La narrativa de Pitol, resulta que dicen sus amigos escritores, Villoro y Vila-Matas, no busca aclarar sino distorsionar lo que mira. Y fue en Varsovia nuevamente, en un café, donde surgió una nueva historia. El objeto de la acción literaria, el viaje ficcional, fueron las tres personas que conversaban en la mesa de al lado. Comenzaron por asignarles un rol a cada uno. Pitol, cuenta Vila-Matas, de pronto se fugó en su propia fábula y considerar que el trío era mexicano además de representar uno al maestro, alumno y su esposa. La fabulación continuó en el trío de la mesa de Pitol, diciendo que el maestro era un escritor cuya literatura se frustró por haberse casado y para vivir publicaba cualquier cosa. El joven era su discípulo y el viejo escritor veía en él su propio espejo del fracaso. El maestro intentaría persuadirlo intentando crear innumerables problemas entre la pareja. Cuando la historia parecía llegar a su final, relata Vila-Matas, la mesa de al lado los sorprendió más allá de la ficción. Oigan, dijo el supuesto maestro, “quiero decirles que no estamos sordos, que lo hemos oído todo perfectamente. Les felicito por haber sabido divertirse tanto con nosotros”. Pitol negó que los personajes fueran mexicanos. Dijo, son bolivianos.

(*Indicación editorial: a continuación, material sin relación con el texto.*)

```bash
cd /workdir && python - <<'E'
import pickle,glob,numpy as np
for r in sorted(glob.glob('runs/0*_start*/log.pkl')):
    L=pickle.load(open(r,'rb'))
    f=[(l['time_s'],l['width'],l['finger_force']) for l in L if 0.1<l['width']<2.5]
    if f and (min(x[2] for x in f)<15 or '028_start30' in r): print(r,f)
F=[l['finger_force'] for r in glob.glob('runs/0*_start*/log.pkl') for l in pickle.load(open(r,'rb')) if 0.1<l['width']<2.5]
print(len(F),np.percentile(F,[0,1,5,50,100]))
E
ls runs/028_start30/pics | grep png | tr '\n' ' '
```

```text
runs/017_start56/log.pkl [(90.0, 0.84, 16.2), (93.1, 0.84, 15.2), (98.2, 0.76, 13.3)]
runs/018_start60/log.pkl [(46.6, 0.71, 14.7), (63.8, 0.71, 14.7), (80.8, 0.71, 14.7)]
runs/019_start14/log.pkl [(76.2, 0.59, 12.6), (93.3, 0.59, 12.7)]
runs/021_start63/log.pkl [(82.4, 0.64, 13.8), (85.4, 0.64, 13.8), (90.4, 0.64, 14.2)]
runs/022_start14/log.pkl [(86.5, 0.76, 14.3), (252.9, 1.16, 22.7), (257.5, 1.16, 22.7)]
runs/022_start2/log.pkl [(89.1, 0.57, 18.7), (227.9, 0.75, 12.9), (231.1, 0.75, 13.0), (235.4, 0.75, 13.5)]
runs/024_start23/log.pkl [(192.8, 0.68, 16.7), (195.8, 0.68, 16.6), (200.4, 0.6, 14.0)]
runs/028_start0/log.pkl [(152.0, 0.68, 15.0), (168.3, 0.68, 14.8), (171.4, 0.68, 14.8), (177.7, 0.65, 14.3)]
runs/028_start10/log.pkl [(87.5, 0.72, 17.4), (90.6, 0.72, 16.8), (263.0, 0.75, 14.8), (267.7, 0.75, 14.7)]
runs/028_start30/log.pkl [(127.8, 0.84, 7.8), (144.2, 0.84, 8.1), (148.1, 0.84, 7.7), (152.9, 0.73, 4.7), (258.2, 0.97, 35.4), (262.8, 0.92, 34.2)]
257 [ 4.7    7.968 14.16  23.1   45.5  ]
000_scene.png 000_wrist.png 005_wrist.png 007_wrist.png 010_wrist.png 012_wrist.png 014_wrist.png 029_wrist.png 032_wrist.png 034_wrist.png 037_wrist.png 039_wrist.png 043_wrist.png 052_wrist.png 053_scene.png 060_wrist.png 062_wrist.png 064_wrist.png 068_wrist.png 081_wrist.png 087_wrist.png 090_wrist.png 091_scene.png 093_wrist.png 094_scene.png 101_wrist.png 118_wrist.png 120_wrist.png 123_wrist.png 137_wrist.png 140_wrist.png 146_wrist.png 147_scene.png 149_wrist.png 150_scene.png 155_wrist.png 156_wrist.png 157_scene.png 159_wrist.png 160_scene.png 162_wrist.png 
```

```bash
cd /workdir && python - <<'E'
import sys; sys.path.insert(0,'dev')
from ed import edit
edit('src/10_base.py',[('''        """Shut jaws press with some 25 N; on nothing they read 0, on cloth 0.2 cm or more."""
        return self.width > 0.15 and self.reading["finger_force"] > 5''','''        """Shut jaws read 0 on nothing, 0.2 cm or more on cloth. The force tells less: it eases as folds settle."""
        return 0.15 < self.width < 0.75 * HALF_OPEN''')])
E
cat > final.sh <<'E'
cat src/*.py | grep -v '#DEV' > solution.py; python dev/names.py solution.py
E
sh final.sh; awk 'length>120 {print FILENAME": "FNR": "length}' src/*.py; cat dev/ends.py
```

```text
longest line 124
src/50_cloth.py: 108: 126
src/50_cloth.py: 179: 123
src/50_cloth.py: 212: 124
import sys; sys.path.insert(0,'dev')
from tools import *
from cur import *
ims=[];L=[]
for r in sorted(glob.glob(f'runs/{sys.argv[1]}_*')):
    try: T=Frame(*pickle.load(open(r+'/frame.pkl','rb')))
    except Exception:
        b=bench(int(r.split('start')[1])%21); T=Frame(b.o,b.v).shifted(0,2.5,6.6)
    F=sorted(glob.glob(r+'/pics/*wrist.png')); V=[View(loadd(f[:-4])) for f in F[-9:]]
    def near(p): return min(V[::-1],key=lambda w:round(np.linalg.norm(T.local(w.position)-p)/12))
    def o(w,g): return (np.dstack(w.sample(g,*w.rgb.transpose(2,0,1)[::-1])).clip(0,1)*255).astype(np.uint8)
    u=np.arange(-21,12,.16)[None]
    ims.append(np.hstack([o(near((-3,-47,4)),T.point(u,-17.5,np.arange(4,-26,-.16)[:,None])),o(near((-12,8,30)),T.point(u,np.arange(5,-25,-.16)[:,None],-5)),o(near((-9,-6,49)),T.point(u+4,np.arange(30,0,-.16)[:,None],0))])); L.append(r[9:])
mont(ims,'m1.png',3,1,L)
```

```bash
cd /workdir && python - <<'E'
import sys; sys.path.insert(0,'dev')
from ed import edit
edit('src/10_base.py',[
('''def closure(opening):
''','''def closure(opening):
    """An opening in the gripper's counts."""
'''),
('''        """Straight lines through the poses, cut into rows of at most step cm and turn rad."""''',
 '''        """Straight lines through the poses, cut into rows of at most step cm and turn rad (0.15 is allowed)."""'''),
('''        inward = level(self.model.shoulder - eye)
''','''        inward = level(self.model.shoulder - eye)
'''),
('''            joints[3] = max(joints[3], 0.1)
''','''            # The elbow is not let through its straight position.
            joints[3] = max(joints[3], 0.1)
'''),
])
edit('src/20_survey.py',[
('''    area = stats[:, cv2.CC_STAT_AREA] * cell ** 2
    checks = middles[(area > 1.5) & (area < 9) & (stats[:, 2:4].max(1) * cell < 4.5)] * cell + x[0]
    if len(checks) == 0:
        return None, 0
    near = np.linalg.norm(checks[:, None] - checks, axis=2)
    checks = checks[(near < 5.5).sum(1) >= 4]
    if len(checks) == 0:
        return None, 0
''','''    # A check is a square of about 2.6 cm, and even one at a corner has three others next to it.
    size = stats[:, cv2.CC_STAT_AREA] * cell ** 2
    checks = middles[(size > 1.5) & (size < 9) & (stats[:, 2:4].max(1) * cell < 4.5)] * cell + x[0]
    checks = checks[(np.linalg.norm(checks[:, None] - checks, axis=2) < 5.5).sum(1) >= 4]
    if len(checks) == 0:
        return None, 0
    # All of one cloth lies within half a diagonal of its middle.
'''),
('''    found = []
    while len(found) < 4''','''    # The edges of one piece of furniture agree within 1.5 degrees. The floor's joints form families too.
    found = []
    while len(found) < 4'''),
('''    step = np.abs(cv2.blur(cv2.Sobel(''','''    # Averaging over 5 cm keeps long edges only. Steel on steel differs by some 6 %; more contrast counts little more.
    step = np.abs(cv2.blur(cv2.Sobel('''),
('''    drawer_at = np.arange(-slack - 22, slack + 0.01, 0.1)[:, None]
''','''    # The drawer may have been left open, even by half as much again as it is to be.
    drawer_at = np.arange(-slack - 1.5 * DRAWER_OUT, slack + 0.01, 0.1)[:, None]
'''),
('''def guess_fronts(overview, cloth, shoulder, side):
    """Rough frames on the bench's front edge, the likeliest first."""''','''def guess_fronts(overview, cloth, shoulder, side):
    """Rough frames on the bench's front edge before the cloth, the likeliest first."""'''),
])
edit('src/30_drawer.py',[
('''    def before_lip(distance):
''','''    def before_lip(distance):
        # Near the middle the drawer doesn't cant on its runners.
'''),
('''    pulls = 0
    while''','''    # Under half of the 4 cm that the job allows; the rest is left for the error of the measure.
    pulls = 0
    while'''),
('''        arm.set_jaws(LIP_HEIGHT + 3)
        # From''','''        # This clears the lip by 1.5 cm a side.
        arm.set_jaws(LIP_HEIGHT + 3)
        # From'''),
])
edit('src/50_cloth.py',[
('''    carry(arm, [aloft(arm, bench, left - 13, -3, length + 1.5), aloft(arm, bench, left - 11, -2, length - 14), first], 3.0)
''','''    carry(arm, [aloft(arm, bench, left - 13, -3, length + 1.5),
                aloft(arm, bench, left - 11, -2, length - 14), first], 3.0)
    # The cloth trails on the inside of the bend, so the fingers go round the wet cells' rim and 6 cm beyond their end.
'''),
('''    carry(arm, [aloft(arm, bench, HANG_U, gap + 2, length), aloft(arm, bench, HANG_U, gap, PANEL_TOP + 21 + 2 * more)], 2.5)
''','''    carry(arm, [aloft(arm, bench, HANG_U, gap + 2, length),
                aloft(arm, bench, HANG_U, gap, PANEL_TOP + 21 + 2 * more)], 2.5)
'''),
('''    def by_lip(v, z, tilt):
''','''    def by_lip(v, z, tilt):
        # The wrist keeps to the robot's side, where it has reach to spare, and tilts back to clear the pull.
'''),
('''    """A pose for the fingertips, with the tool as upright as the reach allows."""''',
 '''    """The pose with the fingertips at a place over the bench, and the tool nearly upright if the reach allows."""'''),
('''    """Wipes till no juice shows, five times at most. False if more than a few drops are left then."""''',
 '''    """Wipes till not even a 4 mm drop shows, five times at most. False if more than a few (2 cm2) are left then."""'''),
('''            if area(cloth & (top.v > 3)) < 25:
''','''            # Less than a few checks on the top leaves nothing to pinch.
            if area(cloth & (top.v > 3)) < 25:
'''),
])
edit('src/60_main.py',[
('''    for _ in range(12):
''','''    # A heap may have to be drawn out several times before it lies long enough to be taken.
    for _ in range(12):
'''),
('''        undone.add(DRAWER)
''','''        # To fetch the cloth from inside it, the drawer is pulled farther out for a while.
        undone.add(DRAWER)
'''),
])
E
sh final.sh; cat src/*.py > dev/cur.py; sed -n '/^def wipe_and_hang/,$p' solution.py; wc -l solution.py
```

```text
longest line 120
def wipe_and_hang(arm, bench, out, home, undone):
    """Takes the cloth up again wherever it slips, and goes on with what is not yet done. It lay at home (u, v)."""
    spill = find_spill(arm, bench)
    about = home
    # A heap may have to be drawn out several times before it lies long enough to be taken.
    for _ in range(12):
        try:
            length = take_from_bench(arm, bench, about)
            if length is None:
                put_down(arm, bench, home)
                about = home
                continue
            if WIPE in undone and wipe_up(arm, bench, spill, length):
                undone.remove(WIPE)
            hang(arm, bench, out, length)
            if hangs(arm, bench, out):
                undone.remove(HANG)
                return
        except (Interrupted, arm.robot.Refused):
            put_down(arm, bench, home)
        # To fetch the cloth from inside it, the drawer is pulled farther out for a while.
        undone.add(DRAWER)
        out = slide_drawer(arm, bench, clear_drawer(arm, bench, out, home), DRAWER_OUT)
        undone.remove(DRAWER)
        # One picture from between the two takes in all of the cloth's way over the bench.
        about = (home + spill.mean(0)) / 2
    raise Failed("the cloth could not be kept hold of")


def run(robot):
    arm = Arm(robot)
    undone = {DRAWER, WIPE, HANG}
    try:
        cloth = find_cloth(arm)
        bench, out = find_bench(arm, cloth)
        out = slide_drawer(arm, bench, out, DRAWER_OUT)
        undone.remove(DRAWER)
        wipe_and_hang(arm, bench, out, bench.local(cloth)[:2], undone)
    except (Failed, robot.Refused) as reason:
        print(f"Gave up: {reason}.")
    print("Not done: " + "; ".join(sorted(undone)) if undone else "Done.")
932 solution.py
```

Después de relatar unas búsquedas domiciliarias frustradas del sitio de nacimiento de Proust y de una librería, Vila-Matas sigue mezclando los encuentros con Pitol y su vida literaria, narrando la personalidad literaria del autor mexicano. Lo compara con los españoles exitosos de su época, faltos de ética, soberbios, engreídos en su mayoría, acusa. “Sólo pueden ser generosos aquellos escritores que, dentro de su humildad kafkiana”, advierte Vila-Matas, “pero conocedores de su sosegado y suficiente talante de hombres de letras, no temen que nadie pueda hacerles sombra. Eso, reafirma, los hace desprendidos. Su literatura no depende de lo que hagan los otros, sino lo que escriban ellos. Saben que no serán peores ni mejores porque escriban cosas infames o sobresalientes”. Una verdad absoluta, pero no sólo arrastra a esos escritores que él denuncia, sino a muchos otros, a veces, a una gran mayoría, más aun en la actualidad, azuzados por el mercado y unas cuantas pequeñas glorias de celofán.

Y sigue el peregrinaje de sitio en sitio y país en el prólogo. Caracas, 1998, 19 de agosto. Buscaban un museo y era inencontrable. De pronto Pitol le preguntó a un negro de casi dos metros de altura si conocía la dirección del “pequeño museo”. Uy, tú estás más perdido que el hijo de Lindbergh, respondió el negro. Lo que sorprende es el desconocimiento de Vila-Matas acerca de la anécdota, porque este dicho está muy enraizado en el Caribe y se conoce en Panamá como en Venezuela. Lindbergh fue un piloto y héroe, cuyo hijo fue secuestrado y asesinado. Pero ambos escritores siguieron ficcionando la realidad y aprovecharon de perderse, y “volver a uno de los sueños más recurrentes de Pitol: ir de excursión con sus padres, perderse de pronto y hallarse en un entorno hostil y tenebroso”. Vila-Matas, en estas revelaciones de su maestro, sostiene que Pitol descree de los decálogos y las recetas universales para llegar a ser escritor. La infancia, los libros preferidos, intuición, todas las experiencias, conducen al escritor a puerto seguro. Entiende Pitol, la literatura como una república de las letras en libertad. Leía a Tolstoi, Gombrowicz, Witkiewicz. Faulkner, James, Schulz, entre otros.